Vernell Brown III

No. 1 – Florida Gators
- Position: Wide receiver
- Class: Sophomore

Personal information
- Born: December 16, 2006 (age 19)
- Listed height: 5 ft 11 in (1.80 m)
- Listed weight: 178 lb (81 kg)

Career information
- High school: Jones (Orlando, Florida)
- College: Florida (2025–present);
- Stats at ESPN

= Vernell Brown III =

American football player (born 2006)

Vernell Brown III (born December 16, 2006) is an American college football wide receiver for the Florida Gators.

==Early life==
Brown III attended Jones High School in Orlando, Florida. As a senior, he had 94 receptions for 1,508 yards and 11 touchdowns. For his career he had 143 receptions for 2,488 yards and 18 touchdowns. Brown III played in the 2025 Under Armour All-America Game. A five-star recruit, he committed to the University of Florida to play college football.

==College career==
In his first game at Florida his true freshman year in 2025, Brown III became the third receiver in school history to start the season opener after Percy Harvin and Antonio Callaway.

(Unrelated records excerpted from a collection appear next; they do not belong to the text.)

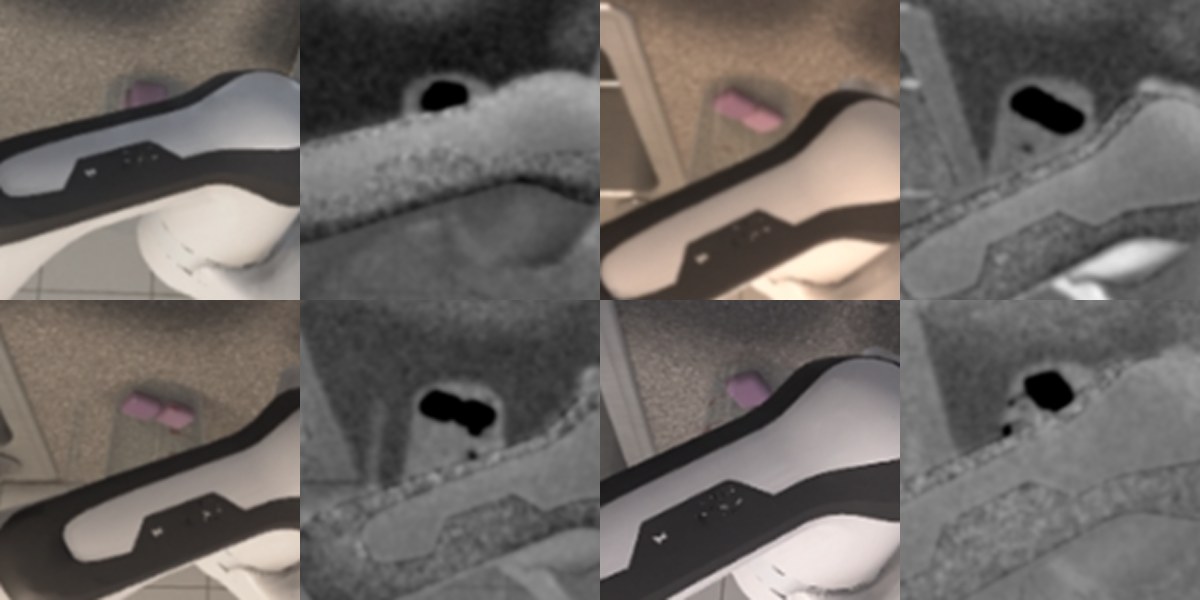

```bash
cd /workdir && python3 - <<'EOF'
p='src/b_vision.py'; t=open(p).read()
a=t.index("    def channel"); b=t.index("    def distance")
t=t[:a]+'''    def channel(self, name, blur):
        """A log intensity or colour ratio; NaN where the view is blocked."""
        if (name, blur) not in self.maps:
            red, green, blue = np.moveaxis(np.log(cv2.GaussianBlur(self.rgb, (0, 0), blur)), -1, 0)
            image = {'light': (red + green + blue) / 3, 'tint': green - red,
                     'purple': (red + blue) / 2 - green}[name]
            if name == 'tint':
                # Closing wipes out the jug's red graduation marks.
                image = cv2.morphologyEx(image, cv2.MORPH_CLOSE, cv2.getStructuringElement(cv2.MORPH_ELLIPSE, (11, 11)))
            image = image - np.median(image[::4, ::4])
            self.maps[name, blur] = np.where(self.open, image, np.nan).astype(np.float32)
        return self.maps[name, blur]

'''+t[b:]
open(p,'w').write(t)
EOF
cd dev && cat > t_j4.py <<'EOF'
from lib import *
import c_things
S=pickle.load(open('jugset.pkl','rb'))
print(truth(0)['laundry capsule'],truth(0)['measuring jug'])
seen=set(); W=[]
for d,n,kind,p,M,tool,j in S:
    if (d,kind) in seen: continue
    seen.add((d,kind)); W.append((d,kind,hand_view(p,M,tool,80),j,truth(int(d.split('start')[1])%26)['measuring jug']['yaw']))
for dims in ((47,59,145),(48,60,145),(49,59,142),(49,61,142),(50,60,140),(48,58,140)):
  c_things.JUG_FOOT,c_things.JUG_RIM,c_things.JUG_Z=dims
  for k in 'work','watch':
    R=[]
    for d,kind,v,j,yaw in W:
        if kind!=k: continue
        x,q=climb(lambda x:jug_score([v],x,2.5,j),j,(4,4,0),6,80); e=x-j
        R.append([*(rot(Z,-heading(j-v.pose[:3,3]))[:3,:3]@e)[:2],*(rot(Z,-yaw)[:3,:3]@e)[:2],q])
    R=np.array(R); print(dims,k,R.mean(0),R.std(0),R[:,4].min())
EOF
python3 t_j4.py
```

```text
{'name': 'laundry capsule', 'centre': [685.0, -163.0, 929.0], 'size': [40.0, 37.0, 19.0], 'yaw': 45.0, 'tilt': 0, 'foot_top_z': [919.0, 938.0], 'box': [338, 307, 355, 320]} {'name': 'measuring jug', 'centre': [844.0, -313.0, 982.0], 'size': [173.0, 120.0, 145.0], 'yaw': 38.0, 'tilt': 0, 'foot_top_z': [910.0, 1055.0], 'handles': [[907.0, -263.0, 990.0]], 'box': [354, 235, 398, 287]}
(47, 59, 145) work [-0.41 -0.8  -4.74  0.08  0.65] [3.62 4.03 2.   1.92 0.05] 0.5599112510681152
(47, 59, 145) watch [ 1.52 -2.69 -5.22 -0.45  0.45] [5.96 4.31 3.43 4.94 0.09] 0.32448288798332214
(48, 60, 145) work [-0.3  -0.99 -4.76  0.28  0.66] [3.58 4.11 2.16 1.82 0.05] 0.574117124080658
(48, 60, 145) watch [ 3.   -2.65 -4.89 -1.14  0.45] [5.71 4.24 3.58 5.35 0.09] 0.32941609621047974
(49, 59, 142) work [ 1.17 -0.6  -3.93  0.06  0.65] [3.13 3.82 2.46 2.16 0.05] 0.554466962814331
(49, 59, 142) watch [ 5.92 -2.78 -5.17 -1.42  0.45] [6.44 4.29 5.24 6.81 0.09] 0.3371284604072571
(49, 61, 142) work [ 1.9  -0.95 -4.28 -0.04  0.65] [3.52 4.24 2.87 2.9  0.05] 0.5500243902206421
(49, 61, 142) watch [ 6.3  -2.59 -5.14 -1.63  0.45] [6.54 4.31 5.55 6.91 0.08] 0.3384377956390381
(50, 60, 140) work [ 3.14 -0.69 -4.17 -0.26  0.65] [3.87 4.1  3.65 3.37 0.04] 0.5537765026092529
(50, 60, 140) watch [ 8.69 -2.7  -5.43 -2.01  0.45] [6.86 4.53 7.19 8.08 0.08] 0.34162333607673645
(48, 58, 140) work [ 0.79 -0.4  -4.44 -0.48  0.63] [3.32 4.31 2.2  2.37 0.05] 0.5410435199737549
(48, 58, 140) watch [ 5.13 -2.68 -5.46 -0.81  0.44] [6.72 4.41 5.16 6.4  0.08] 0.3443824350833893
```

He finished the game with three receptions for a school freshman record 79 yards.

===College statistics===

Year: Team; Games; Receiving; Rushing; Kick returns; Punt returns
GP: GS; Rec; Yds; Avg; TD; Att; Yds; TD; Ret; Yds; TD; Ret; Yds; TD
2025: Florida; 10; 6; 40; 512; 12.8; 0; 1; 14; 0; 7; 122; 0; 13; 140; 0
2026: Florida; 3; 3; 14; 246; 17.6; 2; 2; 10; 0; 0; 0; 0; 5; 173; 2
Career: 13; 9; 54; 758; 14.0; 2; 3; 24; 0; 7; 122; 0; 18; 313; 2

==Personal life==
Both his father and grandfather also played college football at Florida.